I've been using InDesign for a decade, and decided to take this class to see what else I could learn. Wow! Erica taught me ways to do repetitive tasks easier, faster, and cleaner. She showed me many, many ways that I wasn't using InDesign to it's fullest potential (and now I am!). Her teaching style is very thorough and in-depth, but also easy to follow and understand. I highly recommend this class!

Ivan
 

Great class, but as a former professional typesetter (before InDesign, PageMaker and QuarkXpress), Erica uses the term "Justified Left" incorrectly! (sorry!) There is no such thing. Justified refers only to text that spans the width of it's column from edge to edge. The spacing in-between words will vary.
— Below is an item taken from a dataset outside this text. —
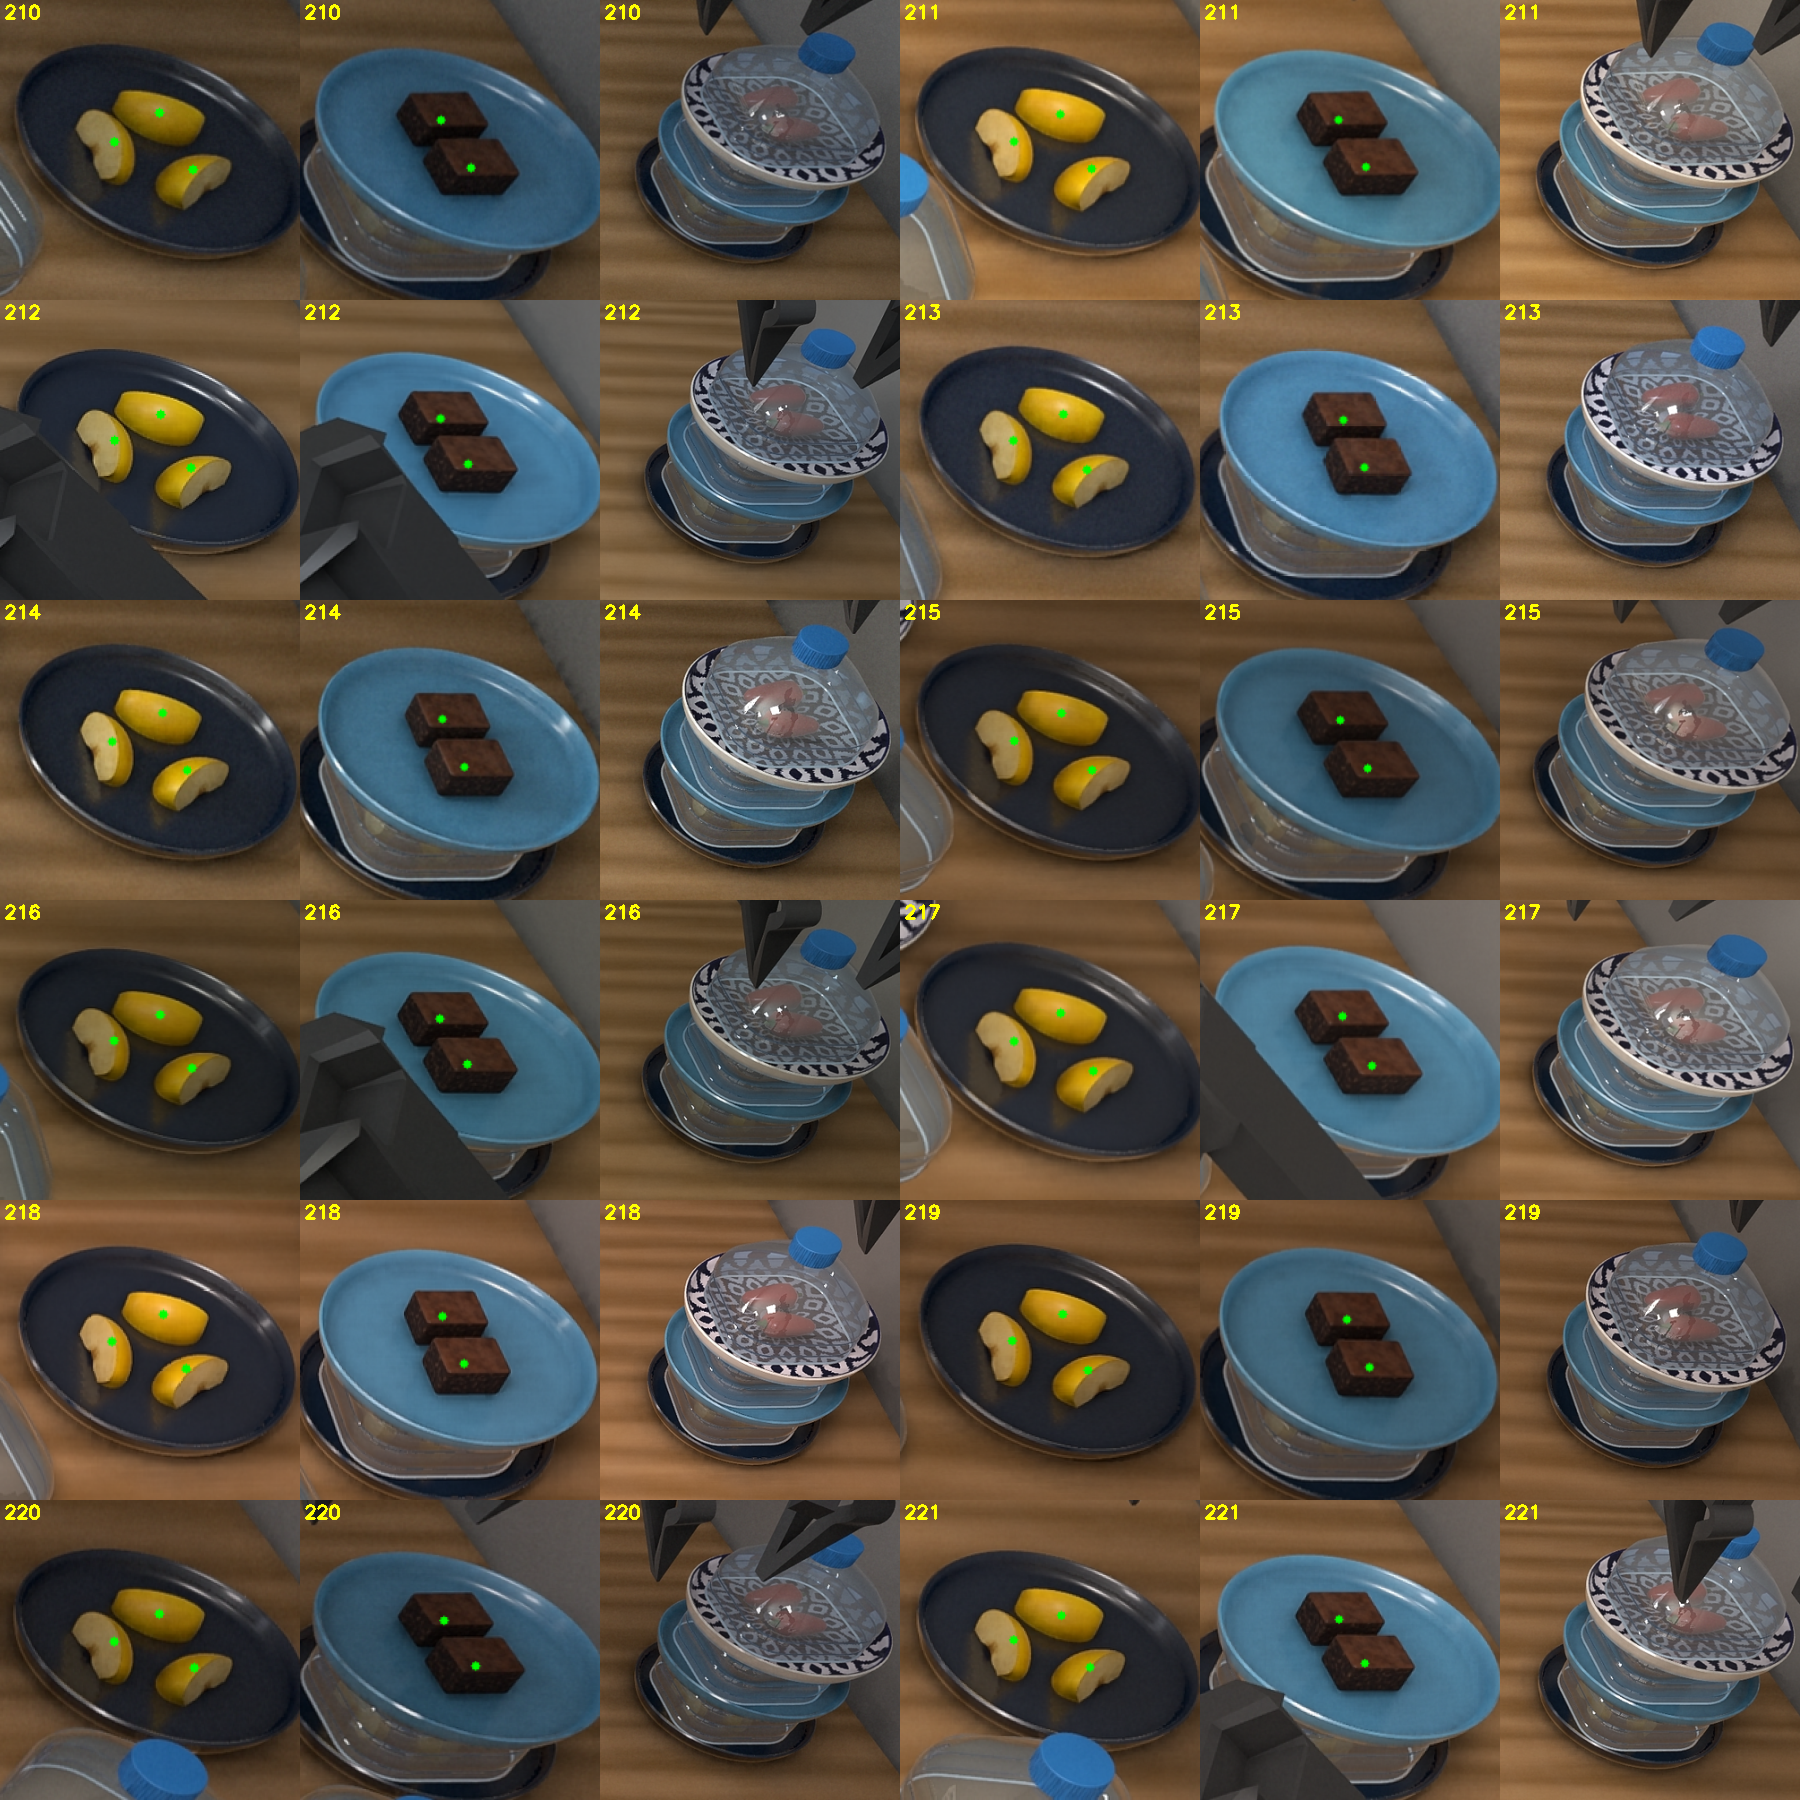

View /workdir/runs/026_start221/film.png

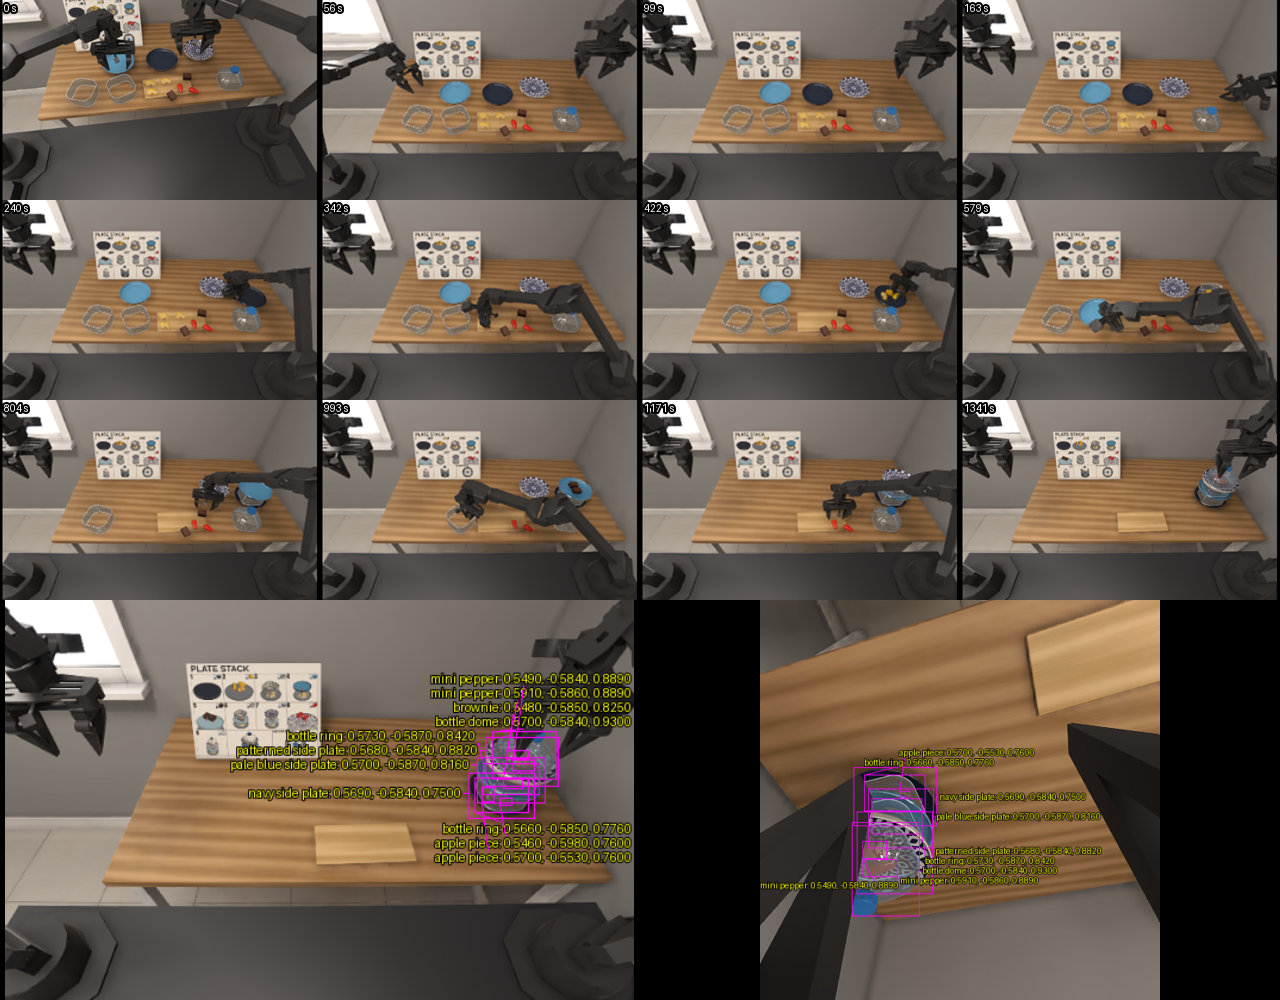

Used primarily in newsprint where the columns widths are narrow. The other proper terms for text alignment are: Flush Left Ragged Right (or) Left-Aligned Flush Right Ragged Left (or) Right-Aligned Centered Justified The oddball is "Justified". It's the only option where word spacing is variable. This is the least desirable because it creates "Rivers and Valleys" of white space that distract the eye. Letter and word spacing can be tightened or tweaked to improve the overall look, but at cost in time.

Sarah
 

Great class and very informative. Erica’s a good instructor. Given the volume of information presented I’d like to see class materials included. It makes the course much easier to follow.